Grip hands me his phone, and if I didn’t have enough reasons to string Rhyson up, sending “ugly stage” adolescence pictures to his hot friend gives me another. Once I get past embarrassment for my twelve-year-old, frizzy-haired, flat-chested self, I really study the picture more closely. It’s a rare family photo, and I remember the day we took it with absolute clarity. Rhyson was home off the road for a few weeks. We’d known since he was three years old what an extraordinarily talented pianist he would be, but it was only around eleven that he actually started touring all over the world. Music is a family business for us, and my parents went with him on the road as his managers. I, however, had no talent to speak of, so I stayed home with a nanny who made sure I ate, went to school, and had a “normal” childhood. As normal as your childhood can be when your parents barely remember you exist.

“Rhys sent that so I could identify you at the airport.” Grip holds out his hand for his phone.

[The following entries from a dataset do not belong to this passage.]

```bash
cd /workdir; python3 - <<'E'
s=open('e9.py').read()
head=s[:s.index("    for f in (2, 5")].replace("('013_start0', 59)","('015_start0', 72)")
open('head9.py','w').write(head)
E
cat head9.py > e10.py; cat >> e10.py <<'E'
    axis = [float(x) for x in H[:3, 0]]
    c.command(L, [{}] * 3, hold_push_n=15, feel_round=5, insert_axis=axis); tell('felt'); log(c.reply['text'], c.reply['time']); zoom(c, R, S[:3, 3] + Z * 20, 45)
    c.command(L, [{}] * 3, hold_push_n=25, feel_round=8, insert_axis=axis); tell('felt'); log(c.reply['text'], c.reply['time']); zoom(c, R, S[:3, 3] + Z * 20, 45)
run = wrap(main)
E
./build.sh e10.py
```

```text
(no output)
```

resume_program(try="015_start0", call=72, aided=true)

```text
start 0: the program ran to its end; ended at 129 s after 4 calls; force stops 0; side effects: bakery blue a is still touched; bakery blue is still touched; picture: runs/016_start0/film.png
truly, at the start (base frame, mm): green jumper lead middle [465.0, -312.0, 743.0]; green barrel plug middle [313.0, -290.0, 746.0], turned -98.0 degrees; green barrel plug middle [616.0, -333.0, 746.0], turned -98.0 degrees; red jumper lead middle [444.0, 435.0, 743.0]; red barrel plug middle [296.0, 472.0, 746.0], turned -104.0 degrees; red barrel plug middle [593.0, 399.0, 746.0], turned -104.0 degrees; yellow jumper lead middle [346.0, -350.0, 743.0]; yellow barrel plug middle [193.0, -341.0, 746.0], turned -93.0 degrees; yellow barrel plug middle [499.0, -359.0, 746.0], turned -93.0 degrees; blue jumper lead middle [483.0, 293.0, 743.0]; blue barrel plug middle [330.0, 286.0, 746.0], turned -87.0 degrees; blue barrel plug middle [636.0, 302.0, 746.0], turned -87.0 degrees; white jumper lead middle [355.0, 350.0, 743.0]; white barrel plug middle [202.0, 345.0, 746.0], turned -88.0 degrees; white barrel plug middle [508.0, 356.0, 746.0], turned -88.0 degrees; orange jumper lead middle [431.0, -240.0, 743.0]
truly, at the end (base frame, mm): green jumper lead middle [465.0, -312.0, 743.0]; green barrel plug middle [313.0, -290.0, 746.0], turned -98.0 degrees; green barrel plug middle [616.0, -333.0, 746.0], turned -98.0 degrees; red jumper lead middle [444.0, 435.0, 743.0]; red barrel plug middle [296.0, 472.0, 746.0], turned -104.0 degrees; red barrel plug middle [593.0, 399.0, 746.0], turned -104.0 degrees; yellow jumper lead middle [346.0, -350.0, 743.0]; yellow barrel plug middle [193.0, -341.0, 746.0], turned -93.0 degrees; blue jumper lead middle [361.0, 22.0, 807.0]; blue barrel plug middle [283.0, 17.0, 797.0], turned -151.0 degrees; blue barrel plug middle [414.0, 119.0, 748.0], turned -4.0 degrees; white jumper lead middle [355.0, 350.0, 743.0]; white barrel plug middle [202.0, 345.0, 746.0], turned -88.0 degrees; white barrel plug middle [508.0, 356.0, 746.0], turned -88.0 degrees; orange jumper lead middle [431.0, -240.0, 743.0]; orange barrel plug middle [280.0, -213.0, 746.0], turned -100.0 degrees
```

I study the photo another few seconds. Rhyson looks like he’d rather be anywhere but with the three of us. Just a few years after that picture was taken, he would find a way to leave us. To leave me. As much as I told myself over and over that he emancipated from our parents, not from me, that never made me feel less abandoned or less alone in our sprawling New York home. After he moved to California to live with my father’s twin brother, Grady, I’d sit in the music room at his piano, straining my ears for the memory of him rehearsing in there for hours every day. Eventually, I stopped going in that room. I draped his piano in white cloth, locked the door, and stopped chasing his music. Stopped chasing him. I told myself that if he wanted to be my brother again, he’d call. Except he never did, so I called him. It hurts to feel so connected to someone who obviously doesn’t feel as connected to me.

“You okay, Bristol?”

Grip’s question tugs my mind free of that tumultuous time in my family that felt like a civil war. His hand is still extended, waiting.

“Sorry, yeah.” I drop the phone into his palm, careful to avoid actual skin-to-skin contact. Based on how my body responded to the brush of his fingers when he took my suitcase, I suspect he could easily fry me with another touch. “Just feeling sorry for that geeky little girl in the picture.”

“Oh, don’t cry for her,” he says with a grin. “I have it on good authority when she grows up the braces are gone and she has a beautiful smile.”

I roll my eyes so he won’t think his lines are actually working on me, though he does actually make me feel a little better.

He opens the passenger door and I slide in, catching a whiff of him as I go. It’s fresh and clean and man. No cologne that I can detect. All Grip.